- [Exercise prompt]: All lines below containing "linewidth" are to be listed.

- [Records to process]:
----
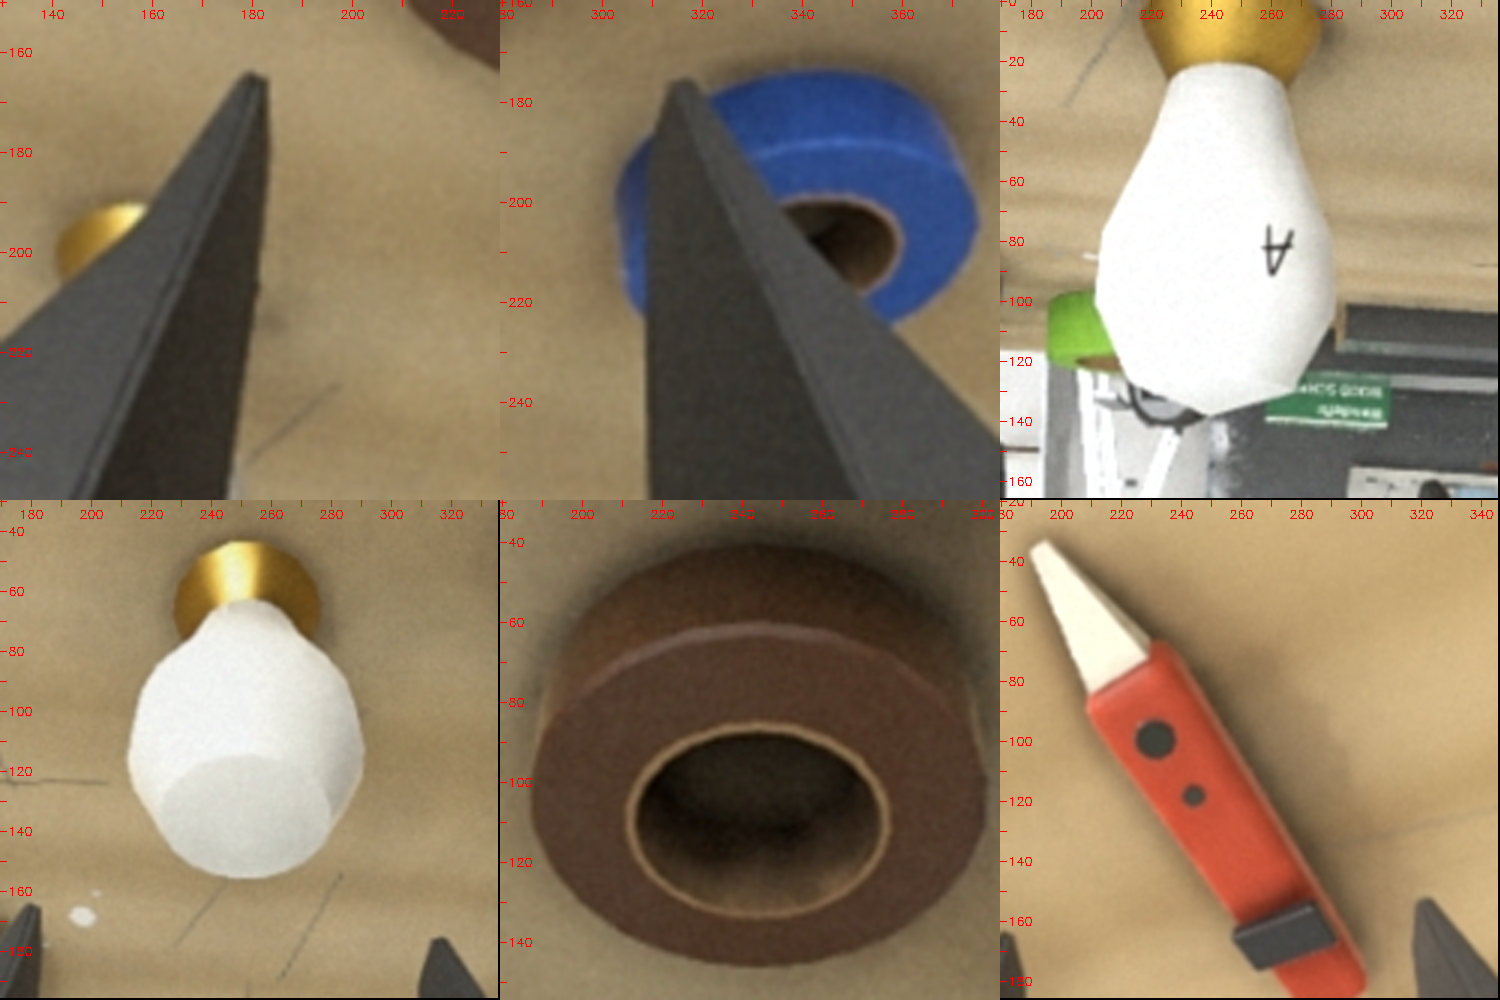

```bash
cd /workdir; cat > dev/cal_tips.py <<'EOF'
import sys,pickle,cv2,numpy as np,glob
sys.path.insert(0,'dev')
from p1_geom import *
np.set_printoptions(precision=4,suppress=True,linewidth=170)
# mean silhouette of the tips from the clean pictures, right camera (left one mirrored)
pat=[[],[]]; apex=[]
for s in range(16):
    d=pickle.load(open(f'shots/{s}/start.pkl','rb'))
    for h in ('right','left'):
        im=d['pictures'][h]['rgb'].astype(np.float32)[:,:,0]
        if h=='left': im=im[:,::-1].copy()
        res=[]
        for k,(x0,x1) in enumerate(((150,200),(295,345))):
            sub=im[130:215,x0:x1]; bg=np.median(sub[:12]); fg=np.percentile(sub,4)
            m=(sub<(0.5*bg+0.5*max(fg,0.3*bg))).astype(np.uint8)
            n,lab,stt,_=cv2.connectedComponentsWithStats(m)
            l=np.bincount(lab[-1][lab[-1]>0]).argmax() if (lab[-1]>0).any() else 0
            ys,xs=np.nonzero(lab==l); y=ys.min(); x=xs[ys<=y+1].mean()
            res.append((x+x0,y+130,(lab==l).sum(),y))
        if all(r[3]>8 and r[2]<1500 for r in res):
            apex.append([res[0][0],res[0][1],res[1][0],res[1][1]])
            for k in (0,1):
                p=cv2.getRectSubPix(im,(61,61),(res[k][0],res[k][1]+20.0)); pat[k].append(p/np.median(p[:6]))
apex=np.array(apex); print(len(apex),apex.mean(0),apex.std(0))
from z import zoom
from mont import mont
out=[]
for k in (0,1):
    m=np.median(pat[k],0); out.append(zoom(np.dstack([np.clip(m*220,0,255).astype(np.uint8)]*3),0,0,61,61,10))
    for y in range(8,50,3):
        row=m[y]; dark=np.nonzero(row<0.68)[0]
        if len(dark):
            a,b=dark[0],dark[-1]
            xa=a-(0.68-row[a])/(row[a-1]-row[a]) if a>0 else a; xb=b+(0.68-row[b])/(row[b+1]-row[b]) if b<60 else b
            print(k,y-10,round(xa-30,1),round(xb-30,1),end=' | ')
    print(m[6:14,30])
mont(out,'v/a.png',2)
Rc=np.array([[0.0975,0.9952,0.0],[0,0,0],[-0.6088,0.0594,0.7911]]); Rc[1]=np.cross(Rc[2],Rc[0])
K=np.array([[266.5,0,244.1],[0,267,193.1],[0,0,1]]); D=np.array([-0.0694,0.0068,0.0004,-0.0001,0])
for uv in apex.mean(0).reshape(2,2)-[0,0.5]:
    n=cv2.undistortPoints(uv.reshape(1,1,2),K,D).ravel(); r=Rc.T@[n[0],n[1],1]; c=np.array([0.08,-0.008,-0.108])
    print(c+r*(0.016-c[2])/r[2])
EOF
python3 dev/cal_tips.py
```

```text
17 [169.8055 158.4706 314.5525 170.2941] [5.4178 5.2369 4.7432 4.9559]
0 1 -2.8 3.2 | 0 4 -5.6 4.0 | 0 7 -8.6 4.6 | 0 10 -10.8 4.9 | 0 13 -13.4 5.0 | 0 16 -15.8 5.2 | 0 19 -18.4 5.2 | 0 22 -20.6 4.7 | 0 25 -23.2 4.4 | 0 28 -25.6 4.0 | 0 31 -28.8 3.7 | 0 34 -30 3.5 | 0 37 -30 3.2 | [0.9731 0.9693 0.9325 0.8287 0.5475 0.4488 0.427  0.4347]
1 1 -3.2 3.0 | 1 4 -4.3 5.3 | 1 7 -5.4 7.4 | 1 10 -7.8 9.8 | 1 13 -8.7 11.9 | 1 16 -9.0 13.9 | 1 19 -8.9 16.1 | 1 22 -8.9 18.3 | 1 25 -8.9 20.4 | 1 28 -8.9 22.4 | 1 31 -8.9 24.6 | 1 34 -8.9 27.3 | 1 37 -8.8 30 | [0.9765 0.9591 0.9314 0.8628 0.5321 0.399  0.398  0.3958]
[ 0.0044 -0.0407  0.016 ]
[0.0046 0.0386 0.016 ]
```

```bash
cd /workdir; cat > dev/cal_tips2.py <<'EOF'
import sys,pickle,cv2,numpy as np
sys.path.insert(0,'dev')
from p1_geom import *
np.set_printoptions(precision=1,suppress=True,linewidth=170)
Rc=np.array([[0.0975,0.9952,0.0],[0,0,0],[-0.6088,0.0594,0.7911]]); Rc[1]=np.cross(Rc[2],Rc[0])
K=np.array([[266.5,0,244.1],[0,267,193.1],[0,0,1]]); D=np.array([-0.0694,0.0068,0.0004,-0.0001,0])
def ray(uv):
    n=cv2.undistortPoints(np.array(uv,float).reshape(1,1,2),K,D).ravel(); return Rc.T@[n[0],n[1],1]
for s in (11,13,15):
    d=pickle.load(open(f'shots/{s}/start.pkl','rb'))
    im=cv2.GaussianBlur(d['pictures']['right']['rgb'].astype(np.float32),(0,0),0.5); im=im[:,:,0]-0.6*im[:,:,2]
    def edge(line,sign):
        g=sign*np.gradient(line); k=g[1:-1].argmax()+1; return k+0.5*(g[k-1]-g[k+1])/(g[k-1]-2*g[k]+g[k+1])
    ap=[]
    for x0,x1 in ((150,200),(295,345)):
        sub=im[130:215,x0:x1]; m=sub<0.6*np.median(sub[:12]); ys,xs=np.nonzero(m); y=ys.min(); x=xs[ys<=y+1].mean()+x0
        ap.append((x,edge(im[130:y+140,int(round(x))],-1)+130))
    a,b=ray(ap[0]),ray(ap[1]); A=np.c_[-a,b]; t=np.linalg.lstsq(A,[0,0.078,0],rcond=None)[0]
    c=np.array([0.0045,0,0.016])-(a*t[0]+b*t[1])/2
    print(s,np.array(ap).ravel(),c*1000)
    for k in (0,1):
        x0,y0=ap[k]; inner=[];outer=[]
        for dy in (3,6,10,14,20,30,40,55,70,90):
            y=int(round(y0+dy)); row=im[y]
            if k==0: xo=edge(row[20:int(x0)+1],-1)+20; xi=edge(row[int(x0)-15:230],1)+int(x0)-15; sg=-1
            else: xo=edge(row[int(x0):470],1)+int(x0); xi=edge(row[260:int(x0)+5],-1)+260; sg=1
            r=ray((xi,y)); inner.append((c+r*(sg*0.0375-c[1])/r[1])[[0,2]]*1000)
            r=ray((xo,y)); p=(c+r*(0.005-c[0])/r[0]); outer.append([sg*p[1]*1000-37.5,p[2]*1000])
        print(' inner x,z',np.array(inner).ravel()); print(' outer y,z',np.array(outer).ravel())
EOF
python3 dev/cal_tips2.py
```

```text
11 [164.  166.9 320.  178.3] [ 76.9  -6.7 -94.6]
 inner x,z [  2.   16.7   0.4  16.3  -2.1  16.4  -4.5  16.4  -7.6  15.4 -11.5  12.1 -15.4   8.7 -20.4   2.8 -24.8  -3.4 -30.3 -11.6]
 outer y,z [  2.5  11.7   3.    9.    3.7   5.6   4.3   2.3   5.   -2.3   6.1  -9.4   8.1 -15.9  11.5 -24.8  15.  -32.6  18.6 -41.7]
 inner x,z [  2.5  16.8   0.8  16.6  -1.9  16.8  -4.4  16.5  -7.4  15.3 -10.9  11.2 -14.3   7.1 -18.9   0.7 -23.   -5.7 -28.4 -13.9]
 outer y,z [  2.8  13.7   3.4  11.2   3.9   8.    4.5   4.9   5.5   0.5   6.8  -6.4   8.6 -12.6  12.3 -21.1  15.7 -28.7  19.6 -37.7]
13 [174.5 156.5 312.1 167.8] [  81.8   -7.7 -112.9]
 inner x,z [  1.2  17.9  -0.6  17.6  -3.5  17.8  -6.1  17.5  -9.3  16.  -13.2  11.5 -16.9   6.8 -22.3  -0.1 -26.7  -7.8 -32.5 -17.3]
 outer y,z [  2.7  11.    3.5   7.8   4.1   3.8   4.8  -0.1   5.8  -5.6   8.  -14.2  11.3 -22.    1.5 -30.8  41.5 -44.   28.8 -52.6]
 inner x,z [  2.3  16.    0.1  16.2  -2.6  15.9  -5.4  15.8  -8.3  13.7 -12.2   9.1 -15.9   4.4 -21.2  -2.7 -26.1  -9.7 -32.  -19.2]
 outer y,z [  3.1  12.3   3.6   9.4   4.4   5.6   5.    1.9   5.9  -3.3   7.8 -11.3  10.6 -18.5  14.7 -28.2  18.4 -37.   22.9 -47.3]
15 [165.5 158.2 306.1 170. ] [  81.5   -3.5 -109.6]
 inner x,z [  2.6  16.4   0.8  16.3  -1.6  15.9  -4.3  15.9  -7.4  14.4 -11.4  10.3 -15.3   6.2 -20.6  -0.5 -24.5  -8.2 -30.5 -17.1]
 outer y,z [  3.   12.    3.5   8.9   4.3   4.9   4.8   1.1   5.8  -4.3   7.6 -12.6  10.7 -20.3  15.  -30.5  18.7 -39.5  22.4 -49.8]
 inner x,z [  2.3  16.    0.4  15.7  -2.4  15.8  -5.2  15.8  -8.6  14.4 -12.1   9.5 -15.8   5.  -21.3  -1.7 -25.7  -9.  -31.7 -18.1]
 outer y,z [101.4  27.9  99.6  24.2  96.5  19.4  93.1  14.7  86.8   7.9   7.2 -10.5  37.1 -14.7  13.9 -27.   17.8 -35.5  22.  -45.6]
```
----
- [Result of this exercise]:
np.set_printoptions(precision=4,suppress=True,linewidth=170)
np.set_printoptions(precision=1,suppress=True,linewidth=170)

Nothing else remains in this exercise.